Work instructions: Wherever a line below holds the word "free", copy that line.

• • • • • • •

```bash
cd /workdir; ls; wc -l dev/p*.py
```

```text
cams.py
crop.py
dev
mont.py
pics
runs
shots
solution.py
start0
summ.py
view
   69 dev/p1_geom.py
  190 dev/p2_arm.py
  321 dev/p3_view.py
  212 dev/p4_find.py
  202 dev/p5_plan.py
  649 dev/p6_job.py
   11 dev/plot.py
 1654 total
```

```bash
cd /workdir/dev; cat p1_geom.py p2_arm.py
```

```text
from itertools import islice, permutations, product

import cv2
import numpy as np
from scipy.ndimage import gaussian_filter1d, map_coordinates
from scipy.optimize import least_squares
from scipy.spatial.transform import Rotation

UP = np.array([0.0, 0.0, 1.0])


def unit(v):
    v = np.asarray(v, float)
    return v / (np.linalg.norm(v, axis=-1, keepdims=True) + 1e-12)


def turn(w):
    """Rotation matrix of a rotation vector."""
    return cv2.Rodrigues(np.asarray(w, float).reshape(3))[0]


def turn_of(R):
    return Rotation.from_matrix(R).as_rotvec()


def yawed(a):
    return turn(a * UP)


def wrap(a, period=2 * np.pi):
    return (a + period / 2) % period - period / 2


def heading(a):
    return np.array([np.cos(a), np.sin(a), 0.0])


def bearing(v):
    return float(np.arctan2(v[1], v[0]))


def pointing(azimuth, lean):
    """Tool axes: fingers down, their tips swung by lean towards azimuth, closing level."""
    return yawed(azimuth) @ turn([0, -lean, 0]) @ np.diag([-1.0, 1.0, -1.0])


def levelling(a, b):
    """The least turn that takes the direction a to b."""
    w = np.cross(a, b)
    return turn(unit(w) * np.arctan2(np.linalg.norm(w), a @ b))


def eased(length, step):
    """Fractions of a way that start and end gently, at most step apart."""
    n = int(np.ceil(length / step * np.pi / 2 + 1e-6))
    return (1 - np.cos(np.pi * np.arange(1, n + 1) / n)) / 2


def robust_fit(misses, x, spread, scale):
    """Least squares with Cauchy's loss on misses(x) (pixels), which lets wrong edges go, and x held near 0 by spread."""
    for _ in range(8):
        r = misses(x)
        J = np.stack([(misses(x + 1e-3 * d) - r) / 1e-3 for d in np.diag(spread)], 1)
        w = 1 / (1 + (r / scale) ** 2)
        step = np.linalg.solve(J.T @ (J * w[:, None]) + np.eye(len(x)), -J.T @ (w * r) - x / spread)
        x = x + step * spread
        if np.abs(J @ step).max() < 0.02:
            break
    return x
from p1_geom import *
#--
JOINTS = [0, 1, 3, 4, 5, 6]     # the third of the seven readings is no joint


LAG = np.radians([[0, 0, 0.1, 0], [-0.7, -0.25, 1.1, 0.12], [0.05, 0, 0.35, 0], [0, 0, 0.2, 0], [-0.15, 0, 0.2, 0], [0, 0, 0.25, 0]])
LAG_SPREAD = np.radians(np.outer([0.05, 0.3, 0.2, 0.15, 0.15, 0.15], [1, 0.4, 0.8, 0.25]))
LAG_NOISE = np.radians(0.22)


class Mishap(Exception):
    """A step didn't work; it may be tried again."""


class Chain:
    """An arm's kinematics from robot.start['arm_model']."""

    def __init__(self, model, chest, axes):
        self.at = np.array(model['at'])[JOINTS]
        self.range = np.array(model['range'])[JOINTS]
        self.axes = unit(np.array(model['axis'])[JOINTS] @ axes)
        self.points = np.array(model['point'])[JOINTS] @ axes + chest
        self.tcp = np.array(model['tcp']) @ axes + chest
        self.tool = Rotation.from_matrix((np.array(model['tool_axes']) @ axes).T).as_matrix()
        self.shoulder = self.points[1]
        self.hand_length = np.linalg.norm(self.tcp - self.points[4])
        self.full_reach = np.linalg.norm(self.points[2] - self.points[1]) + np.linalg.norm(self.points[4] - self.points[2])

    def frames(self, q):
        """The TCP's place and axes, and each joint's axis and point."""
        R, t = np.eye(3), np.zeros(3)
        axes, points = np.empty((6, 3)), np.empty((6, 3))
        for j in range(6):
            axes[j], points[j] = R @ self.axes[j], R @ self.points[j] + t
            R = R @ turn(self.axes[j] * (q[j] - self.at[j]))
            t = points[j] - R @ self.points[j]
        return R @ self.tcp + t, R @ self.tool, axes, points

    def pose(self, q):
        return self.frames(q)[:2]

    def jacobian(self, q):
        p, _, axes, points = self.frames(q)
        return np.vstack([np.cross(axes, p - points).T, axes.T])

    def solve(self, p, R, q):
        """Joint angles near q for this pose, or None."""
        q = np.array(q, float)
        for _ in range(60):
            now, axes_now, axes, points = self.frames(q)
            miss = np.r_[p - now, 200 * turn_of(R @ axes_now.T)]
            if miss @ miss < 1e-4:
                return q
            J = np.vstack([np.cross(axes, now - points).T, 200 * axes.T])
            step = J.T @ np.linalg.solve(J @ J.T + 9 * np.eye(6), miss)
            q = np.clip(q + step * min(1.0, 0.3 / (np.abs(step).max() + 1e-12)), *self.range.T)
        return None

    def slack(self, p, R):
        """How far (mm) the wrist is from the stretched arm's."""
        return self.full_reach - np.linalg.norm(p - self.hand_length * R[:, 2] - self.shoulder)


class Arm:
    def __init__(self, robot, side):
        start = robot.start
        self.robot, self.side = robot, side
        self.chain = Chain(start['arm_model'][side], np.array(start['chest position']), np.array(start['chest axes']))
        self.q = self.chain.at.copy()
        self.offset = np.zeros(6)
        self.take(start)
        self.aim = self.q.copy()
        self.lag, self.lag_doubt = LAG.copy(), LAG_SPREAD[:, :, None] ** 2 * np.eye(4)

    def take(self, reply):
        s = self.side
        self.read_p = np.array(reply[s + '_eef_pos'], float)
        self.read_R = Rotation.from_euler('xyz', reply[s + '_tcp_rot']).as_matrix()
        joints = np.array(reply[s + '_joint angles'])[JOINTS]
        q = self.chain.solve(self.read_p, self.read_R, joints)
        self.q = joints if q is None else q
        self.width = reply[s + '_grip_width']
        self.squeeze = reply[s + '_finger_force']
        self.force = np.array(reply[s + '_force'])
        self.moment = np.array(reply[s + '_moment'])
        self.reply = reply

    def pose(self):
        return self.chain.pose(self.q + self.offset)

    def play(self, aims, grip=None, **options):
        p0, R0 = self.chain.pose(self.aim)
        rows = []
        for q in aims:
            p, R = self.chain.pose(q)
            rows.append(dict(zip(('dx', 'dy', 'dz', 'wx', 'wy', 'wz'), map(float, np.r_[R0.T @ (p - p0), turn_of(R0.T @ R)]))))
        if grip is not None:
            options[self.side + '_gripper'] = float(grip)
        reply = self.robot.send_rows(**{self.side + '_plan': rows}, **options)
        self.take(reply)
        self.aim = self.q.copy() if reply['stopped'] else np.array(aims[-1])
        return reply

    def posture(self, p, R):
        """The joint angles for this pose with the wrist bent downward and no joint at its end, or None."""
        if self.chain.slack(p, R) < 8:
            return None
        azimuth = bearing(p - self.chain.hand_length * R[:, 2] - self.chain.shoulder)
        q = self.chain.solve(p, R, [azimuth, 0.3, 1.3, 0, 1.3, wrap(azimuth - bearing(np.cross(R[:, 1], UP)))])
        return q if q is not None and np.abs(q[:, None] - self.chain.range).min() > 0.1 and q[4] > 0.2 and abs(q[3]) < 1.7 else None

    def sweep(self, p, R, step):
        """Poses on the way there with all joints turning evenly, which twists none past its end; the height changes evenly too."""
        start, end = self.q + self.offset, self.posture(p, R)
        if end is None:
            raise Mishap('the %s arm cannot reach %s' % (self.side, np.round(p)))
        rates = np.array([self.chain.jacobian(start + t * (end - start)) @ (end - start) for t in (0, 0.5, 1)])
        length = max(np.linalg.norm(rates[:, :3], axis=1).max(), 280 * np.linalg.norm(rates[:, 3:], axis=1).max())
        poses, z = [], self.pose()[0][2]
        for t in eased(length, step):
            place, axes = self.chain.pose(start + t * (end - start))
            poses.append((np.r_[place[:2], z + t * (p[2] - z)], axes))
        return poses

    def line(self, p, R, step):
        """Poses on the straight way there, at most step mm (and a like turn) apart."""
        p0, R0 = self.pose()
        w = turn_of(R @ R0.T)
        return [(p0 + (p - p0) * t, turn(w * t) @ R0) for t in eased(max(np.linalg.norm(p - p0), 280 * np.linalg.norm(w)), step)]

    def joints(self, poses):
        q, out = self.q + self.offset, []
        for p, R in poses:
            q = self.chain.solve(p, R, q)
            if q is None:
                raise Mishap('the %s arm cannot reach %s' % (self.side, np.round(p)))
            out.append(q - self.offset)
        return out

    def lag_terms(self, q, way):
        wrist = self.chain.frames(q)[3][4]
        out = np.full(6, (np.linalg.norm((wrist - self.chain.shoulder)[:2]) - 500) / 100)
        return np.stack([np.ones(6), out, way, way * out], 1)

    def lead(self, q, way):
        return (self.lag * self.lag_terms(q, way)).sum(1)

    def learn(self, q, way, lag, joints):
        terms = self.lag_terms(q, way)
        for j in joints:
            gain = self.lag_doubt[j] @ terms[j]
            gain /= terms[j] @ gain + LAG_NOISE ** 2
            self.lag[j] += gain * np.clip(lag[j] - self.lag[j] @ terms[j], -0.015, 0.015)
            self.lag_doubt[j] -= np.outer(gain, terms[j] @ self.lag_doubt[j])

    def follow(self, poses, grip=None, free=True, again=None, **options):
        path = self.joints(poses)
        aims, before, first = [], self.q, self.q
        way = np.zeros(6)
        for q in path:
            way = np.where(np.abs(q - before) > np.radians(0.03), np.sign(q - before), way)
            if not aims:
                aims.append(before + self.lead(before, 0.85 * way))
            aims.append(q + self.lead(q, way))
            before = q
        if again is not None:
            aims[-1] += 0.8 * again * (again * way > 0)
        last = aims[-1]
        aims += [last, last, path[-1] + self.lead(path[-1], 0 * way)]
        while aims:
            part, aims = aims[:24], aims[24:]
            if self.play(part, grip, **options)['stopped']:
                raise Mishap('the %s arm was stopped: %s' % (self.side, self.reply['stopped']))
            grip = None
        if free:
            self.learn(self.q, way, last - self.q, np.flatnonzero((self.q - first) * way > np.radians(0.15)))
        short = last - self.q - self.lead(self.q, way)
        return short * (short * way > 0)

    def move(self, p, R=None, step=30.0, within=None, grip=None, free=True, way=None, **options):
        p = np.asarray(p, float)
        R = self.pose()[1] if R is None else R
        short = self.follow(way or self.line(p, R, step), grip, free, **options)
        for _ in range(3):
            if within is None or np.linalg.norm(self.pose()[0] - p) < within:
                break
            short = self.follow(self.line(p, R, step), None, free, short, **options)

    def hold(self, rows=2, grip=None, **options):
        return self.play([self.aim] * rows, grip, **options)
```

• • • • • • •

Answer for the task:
    def follow(self, poses, grip=None, free=True, again=None, **options):
        if free:
    def move(self, p, R=None, step=30.0, within=None, grip=None, free=True, way=None, **options):
        short = self.follow(way or self.line(p, R, step), grip, free, **options)
            short = self.follow(self.line(p, R, step), None, free, short, **options)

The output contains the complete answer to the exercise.